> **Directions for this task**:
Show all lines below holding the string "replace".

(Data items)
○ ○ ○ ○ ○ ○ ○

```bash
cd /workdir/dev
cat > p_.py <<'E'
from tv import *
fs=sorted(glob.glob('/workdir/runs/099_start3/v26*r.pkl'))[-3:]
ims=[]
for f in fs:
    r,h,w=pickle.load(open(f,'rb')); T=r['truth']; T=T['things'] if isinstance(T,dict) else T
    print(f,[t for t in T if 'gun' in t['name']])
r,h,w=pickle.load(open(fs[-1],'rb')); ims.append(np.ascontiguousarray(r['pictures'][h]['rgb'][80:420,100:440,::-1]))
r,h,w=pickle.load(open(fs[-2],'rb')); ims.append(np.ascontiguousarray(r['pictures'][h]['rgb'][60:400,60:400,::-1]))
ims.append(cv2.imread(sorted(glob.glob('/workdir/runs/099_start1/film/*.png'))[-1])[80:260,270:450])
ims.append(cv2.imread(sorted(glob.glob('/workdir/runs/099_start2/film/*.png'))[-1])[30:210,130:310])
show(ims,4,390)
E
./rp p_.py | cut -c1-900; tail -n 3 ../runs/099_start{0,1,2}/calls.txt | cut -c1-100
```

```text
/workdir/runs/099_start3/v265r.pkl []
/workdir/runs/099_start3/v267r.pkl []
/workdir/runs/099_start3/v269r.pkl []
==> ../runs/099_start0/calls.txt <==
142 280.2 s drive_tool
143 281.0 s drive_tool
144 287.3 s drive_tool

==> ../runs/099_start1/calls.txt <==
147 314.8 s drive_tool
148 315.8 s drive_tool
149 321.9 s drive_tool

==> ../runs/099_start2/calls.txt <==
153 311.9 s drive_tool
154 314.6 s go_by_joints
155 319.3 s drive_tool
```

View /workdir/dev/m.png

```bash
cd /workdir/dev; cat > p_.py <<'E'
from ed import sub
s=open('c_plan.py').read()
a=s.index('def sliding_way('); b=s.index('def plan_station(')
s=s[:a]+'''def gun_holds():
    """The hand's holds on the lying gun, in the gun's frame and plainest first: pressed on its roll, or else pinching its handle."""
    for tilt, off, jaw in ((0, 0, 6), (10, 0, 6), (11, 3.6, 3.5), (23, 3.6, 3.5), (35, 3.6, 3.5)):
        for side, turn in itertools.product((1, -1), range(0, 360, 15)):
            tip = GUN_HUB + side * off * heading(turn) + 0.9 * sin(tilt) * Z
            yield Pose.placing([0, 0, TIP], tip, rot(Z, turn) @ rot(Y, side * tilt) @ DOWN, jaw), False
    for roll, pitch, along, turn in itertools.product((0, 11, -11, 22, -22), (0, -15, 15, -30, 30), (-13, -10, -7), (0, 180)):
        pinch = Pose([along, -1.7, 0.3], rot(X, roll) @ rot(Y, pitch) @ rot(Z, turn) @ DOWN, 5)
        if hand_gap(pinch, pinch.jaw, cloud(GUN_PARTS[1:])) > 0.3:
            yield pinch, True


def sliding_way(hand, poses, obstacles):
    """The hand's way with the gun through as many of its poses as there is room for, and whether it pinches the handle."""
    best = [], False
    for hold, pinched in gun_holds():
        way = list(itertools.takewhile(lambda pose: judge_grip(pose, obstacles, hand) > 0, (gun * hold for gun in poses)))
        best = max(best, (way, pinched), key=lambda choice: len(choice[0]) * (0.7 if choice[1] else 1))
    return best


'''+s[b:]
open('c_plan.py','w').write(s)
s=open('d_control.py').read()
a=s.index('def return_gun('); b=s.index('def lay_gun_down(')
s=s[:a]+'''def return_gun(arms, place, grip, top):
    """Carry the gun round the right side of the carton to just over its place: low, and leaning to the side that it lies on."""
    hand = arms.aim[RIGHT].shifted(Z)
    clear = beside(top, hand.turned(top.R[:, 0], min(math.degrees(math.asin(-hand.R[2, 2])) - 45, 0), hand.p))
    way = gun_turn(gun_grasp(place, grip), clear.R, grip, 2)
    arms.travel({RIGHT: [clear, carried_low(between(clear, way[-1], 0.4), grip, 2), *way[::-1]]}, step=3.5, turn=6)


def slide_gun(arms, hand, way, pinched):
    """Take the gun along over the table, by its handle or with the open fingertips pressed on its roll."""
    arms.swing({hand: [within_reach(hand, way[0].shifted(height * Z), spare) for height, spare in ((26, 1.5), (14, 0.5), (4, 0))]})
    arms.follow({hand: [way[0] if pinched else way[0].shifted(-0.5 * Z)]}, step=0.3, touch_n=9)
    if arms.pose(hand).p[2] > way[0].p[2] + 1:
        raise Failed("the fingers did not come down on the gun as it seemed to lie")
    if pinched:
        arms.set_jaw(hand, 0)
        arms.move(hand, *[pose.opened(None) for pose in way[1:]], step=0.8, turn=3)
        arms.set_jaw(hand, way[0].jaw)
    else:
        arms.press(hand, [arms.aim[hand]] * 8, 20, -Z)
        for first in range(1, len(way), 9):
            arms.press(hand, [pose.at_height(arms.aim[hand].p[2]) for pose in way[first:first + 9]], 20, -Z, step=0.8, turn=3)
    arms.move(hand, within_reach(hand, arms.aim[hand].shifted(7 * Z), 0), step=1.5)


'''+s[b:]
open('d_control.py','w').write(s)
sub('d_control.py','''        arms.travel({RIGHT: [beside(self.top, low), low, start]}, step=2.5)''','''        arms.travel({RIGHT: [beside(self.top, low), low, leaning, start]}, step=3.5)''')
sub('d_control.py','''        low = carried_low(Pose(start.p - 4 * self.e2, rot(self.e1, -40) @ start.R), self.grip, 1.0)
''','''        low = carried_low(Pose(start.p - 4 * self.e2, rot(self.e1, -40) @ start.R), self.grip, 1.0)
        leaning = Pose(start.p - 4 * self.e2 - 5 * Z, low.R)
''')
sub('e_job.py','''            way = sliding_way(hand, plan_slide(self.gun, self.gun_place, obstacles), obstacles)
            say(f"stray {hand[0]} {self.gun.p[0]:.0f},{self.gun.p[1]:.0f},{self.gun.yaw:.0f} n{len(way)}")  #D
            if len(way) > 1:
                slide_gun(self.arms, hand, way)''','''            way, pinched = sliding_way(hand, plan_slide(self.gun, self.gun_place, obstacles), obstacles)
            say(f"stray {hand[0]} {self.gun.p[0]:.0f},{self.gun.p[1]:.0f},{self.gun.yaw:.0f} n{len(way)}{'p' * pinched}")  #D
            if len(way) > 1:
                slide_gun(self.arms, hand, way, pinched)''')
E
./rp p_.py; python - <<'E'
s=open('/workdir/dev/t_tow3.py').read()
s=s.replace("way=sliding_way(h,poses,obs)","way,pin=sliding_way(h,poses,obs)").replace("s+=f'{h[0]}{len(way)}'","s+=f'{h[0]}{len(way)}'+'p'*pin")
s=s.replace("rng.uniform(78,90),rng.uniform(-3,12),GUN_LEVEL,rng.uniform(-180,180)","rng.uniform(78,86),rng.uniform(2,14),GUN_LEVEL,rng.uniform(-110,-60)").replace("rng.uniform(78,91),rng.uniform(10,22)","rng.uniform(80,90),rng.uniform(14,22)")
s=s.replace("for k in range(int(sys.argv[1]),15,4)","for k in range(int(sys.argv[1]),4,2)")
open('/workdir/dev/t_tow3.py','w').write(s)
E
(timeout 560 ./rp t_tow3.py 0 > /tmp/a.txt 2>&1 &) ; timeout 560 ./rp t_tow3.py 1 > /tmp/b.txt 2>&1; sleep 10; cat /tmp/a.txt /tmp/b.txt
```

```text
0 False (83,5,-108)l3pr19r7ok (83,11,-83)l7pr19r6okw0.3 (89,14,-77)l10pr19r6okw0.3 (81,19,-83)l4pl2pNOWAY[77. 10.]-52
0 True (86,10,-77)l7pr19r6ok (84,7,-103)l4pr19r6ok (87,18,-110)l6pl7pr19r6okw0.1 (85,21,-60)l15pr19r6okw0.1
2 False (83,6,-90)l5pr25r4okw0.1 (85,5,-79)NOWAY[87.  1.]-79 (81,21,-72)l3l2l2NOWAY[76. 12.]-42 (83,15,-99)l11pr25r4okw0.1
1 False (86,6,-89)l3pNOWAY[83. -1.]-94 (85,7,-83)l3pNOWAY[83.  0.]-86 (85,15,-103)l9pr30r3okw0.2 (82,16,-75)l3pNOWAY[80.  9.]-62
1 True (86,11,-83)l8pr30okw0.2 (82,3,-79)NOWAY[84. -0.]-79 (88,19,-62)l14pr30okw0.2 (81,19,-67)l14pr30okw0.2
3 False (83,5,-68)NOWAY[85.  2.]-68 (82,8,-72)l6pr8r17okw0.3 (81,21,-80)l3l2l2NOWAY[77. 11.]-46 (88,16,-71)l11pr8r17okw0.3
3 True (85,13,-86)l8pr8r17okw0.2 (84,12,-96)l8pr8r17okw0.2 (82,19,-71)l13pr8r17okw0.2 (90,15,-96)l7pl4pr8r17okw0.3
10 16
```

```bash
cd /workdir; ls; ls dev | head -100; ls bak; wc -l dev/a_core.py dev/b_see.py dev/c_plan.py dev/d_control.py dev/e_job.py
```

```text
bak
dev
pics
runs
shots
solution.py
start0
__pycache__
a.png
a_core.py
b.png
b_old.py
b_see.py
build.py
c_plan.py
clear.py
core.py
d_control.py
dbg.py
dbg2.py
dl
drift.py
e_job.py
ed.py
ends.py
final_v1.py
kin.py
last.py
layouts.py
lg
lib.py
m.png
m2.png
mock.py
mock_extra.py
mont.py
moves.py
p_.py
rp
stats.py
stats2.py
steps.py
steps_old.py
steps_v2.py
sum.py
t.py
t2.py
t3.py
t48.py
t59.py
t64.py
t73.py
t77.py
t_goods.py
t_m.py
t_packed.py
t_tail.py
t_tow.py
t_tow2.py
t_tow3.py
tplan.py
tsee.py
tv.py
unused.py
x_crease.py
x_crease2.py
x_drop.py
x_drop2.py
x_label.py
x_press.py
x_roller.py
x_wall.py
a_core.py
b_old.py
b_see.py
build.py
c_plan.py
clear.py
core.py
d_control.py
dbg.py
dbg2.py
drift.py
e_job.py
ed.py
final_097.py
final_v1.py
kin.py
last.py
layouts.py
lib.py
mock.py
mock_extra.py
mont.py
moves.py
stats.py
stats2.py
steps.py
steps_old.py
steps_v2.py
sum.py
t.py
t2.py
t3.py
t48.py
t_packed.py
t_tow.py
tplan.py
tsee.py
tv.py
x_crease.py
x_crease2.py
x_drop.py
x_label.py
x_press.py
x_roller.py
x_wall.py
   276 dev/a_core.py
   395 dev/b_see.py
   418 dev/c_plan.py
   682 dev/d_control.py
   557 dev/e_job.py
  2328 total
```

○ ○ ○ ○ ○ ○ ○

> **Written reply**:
s=s.replace("way=sliding_way(h,poses,obs)","way,pin=sliding_way(h,poses,obs)").replace("s+=f'{h[0]}{len(way)}'","s+=f'{h[0]}{len(way)}'+'p'*pin")
s=s.replace("rng.uniform(78,90),rng.uniform(-3,12),GUN_LEVEL,rng.uniform(-180,180)","rng.uniform(78,86),rng.uniform(2,14),GUN_LEVEL,rng.uniform(-110,-60)").replace("rng.uniform(78,91),rng.uniform(10,22)","rng.uniform(80,90),rng.uniform(14,22)")
s=s.replace("for k in range(int(sys.argv[1]),15,4)","for k in range(int(sys.argv[1]),4,2)")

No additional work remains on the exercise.